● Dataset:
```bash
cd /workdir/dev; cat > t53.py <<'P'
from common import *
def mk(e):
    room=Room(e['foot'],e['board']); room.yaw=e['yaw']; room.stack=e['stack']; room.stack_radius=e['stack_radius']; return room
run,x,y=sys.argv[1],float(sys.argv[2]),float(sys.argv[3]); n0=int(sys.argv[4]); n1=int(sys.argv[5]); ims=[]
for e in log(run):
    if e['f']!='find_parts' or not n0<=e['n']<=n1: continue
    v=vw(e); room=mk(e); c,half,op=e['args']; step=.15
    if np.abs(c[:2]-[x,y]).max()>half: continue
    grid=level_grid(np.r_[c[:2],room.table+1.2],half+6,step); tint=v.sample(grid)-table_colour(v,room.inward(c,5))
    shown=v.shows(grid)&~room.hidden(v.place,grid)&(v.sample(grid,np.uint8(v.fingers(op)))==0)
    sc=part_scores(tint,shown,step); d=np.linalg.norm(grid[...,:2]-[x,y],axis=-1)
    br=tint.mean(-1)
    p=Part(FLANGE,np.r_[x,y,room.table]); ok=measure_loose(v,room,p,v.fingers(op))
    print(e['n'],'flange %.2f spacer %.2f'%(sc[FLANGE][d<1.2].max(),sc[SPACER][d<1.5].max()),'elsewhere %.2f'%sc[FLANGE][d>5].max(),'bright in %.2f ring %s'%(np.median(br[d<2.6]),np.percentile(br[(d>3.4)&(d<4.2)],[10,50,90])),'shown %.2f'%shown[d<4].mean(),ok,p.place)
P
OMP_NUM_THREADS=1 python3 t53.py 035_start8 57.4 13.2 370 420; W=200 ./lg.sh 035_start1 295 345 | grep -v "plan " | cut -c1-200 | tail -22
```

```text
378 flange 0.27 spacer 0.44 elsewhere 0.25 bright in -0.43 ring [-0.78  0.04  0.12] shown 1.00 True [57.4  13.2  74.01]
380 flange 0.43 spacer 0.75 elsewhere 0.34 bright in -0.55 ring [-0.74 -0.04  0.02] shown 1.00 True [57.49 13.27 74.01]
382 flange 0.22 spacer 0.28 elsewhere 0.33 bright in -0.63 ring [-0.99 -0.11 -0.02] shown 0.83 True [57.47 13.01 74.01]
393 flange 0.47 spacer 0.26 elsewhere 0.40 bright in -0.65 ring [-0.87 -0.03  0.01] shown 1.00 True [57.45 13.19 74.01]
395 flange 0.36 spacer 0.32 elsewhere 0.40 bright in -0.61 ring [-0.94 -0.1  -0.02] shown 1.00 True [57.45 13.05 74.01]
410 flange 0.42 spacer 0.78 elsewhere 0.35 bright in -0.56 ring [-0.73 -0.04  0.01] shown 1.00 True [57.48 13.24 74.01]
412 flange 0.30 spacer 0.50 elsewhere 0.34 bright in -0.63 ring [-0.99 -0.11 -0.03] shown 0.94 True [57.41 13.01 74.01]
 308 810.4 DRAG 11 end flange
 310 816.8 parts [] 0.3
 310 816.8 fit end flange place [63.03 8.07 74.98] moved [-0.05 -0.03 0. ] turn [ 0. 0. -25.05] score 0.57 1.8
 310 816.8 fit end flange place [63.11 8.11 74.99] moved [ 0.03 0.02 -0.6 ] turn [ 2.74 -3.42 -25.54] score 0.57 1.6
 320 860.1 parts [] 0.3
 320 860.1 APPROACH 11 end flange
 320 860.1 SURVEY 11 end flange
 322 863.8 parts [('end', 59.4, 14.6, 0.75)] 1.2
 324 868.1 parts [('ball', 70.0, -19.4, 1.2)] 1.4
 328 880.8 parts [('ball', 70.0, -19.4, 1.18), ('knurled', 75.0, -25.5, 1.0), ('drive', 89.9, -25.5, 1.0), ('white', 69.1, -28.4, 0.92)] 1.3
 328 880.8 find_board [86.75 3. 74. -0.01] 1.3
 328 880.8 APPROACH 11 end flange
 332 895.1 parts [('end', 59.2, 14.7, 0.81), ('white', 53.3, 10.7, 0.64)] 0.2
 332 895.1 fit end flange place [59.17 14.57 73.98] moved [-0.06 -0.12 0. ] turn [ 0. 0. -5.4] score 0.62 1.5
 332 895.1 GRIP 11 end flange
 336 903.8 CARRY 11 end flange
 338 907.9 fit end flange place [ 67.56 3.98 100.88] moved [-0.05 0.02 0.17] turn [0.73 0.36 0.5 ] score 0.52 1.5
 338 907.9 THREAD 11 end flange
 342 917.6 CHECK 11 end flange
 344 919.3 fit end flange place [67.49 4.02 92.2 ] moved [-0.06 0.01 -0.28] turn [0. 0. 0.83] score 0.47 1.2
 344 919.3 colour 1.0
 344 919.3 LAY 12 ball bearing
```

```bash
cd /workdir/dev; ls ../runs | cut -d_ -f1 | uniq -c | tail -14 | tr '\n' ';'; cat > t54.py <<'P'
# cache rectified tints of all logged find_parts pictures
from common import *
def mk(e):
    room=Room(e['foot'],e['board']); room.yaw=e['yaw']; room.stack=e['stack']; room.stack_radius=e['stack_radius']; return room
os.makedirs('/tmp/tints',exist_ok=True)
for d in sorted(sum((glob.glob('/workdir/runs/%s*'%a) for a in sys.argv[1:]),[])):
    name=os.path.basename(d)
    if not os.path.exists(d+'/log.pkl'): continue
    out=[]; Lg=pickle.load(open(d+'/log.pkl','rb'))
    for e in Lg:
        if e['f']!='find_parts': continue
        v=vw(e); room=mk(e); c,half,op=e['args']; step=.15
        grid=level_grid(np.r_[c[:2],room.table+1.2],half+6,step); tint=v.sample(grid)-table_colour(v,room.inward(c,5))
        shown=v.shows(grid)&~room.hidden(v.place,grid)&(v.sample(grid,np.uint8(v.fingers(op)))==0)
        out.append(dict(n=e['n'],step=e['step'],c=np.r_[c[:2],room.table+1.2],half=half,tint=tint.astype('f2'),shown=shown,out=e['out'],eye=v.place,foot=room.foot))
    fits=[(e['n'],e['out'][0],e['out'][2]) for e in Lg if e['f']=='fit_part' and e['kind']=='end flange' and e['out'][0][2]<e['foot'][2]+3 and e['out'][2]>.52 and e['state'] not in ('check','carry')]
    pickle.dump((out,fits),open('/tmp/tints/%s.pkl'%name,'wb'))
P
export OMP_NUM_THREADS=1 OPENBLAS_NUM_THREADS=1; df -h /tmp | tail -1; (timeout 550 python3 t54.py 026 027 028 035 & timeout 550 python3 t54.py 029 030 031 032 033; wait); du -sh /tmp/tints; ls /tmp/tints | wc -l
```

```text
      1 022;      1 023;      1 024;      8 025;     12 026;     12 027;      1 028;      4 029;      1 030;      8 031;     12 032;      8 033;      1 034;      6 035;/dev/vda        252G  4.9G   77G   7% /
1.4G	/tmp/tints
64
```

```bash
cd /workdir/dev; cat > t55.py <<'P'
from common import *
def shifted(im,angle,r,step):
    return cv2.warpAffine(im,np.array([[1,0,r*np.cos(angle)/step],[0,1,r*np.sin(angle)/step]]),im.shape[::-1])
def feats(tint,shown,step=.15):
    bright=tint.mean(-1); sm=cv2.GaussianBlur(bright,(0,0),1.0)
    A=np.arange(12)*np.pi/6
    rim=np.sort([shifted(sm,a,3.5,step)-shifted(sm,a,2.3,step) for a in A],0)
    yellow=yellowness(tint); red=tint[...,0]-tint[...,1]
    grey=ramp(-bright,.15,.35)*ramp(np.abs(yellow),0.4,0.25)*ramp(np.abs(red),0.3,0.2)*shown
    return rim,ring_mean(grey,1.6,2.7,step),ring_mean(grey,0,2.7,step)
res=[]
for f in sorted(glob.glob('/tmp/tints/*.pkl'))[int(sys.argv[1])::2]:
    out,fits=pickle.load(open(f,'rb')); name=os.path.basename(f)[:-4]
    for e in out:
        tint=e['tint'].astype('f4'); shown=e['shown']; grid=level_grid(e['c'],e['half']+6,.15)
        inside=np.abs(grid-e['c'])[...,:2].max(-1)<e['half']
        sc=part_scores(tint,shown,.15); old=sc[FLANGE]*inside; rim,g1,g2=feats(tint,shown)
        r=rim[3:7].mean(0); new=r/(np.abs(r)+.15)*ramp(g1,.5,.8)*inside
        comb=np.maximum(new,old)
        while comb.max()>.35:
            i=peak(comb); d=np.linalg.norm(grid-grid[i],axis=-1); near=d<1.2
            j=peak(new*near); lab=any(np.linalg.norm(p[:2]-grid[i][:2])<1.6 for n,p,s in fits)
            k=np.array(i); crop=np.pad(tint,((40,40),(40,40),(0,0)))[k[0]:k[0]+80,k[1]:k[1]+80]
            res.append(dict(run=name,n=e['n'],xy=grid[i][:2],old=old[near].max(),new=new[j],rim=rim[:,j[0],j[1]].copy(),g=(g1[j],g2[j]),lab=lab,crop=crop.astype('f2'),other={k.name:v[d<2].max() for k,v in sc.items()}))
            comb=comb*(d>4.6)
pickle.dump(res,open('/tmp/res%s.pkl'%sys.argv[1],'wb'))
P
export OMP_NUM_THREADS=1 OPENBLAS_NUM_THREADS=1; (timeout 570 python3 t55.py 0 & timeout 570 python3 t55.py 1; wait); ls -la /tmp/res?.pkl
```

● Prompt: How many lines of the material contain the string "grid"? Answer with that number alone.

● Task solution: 10